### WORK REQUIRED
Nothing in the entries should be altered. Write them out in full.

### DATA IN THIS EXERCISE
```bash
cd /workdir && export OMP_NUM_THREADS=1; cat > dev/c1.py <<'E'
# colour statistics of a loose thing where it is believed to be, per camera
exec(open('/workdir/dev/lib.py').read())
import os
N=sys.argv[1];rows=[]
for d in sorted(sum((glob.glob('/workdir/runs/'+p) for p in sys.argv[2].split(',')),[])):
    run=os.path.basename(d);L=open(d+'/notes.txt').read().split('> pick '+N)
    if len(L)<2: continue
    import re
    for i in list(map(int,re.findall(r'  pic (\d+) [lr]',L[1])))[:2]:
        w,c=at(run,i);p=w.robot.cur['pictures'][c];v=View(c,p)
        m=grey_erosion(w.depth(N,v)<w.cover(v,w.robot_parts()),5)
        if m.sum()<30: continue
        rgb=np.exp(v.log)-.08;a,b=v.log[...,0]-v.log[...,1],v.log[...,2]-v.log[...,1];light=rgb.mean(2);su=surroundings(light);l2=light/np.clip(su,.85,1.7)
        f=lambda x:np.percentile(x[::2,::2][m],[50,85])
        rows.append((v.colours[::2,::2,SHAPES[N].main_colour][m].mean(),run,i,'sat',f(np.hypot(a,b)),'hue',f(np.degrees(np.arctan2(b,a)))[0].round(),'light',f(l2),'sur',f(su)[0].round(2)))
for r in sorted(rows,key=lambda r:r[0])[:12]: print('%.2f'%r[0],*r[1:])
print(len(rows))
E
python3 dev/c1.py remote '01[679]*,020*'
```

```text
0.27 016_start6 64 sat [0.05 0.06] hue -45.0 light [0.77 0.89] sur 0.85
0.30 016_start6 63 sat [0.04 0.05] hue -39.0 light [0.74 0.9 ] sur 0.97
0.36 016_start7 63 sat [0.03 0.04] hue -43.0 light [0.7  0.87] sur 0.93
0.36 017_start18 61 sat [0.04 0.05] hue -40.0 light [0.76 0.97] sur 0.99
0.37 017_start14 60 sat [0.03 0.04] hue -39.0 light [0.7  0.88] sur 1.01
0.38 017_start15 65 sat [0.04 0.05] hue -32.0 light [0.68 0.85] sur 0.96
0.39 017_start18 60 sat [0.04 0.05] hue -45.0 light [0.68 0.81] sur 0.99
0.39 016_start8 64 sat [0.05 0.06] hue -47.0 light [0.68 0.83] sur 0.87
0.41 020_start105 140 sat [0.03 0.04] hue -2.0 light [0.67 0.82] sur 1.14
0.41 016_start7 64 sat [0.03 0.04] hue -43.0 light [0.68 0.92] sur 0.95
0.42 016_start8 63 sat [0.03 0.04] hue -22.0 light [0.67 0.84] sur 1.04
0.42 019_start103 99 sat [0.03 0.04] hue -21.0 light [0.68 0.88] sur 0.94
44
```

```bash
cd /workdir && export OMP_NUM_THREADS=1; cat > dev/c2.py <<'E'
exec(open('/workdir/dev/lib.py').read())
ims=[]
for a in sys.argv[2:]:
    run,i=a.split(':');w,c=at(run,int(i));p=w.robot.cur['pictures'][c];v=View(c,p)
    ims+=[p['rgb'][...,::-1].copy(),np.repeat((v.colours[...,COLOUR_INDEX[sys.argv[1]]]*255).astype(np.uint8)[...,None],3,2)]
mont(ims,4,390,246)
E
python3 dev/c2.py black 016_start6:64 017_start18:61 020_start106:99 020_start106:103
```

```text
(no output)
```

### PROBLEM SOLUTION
```bash
cd /workdir && export OMP_NUM_THREADS=1; cat > dev/c1.py <<'E'
# colour statistics of a loose thing where it is believed to be, per camera
exec(open('/workdir/dev/lib.py').read())
import os
N=sys.argv[1];rows=[]
for d in sorted(sum((glob.glob('/workdir/runs/'+p) for p in sys.argv[2].split(',')),[])):
    run=os.path.basename(d);L=open(d+'/notes.txt').read().split('> pick '+N)
    if len(L)<2: continue
    import re
    for i in list(map(int,re.findall(r'  pic (\d+) [lr]',L[1])))[:2]:
        w,c=at(run,i);p=w.robot.cur['pictures'][c];v=View(c,p)
        m=grey_erosion(w.depth(N,v)<w.cover(v,w.robot_parts()),5)
        if m.sum()<30: continue
        rgb=np.exp(v.log)-.08;a,b=v.log[...,0]-v.log[...,1],v.log[...,2]-v.log[...,1];light=rgb.mean(2);su=surroundings(light);l2=light/np.clip(su,.85,1.7)
        f=lambda x:np.percentile(x[::2,::2][m],[50,85])
        rows.append((v.colours[::2,::2,SHAPES[N].main_colour][m].mean(),run,i,'sat',f(np.hypot(a,b)),'hue',f(np.degrees(np.arctan2(b,a)))[0].round(),'light',f(l2),'sur',f(su)[0].round(2)))
for r in sorted(rows,key=lambda r:r[0])[:12]: print('%.2f'%r[0],*r[1:])
print(len(rows))
E
python3 dev/c1.py remote '01[679]*,020*'
```

```text
0.27 016_start6 64 sat [0.05 0.06] hue -45.0 light [0.77 0.89] sur 0.85
0.30 016_start6 63 sat [0.04 0.05] hue -39.0 light [0.74 0.9 ] sur 0.97
0.36 016_start7 63 sat [0.03 0.04] hue -43.0 light [0.7  0.87] sur 0.93
0.36 017_start18 61 sat [0.04 0.05] hue -40.0 light [0.76 0.97] sur 0.99
0.37 017_start14 60 sat [0.03 0.04] hue -39.0 light [0.7  0.88] sur 1.01
0.38 017_start15 65 sat [0.04 0.05] hue -32.0 light [0.68 0.85] sur 0.96
0.39 017_start18 60 sat [0.04 0.05] hue -45.0 light [0.68 0.81] sur 0.99
0.39 016_start8 64 sat [0.05 0.06] hue -47.0 light [0.68 0.83] sur 0.87
0.41 020_start105 140 sat [0.03 0.04] hue -2.0 light [0.67 0.82] sur 1.14
0.41 016_start7 64 sat [0.03 0.04] hue -43.0 light [0.68 0.92] sur 0.95
0.42 016_start8 63 sat [0.03 0.04] hue -22.0 light [0.67 0.84] sur 1.04
0.42 019_start103 99 sat [0.03 0.04] hue -21.0 light [0.68 0.88] sur 0.94
44
```

```bash
cd /workdir && export OMP_NUM_THREADS=1; cat > dev/c2.py <<'E'
exec(open('/workdir/dev/lib.py').read())
ims=[]
for a in sys.argv[2:]:
    run,i=a.split(':');w,c=at(run,int(i));p=w.robot.cur['pictures'][c];v=View(c,p)
    ims+=[p['rgb'][...,::-1].copy(),np.repeat((v.colours[...,COLOUR_INDEX[sys.argv[1]]]*255).astype(np.uint8)[...,None],3,2)]
mont(ims,4,390,246)
E
python3 dev/c2.py black 016_start6:64 017_start18:61 020_start106:99 020_start106:103
```

```text
(no output)
```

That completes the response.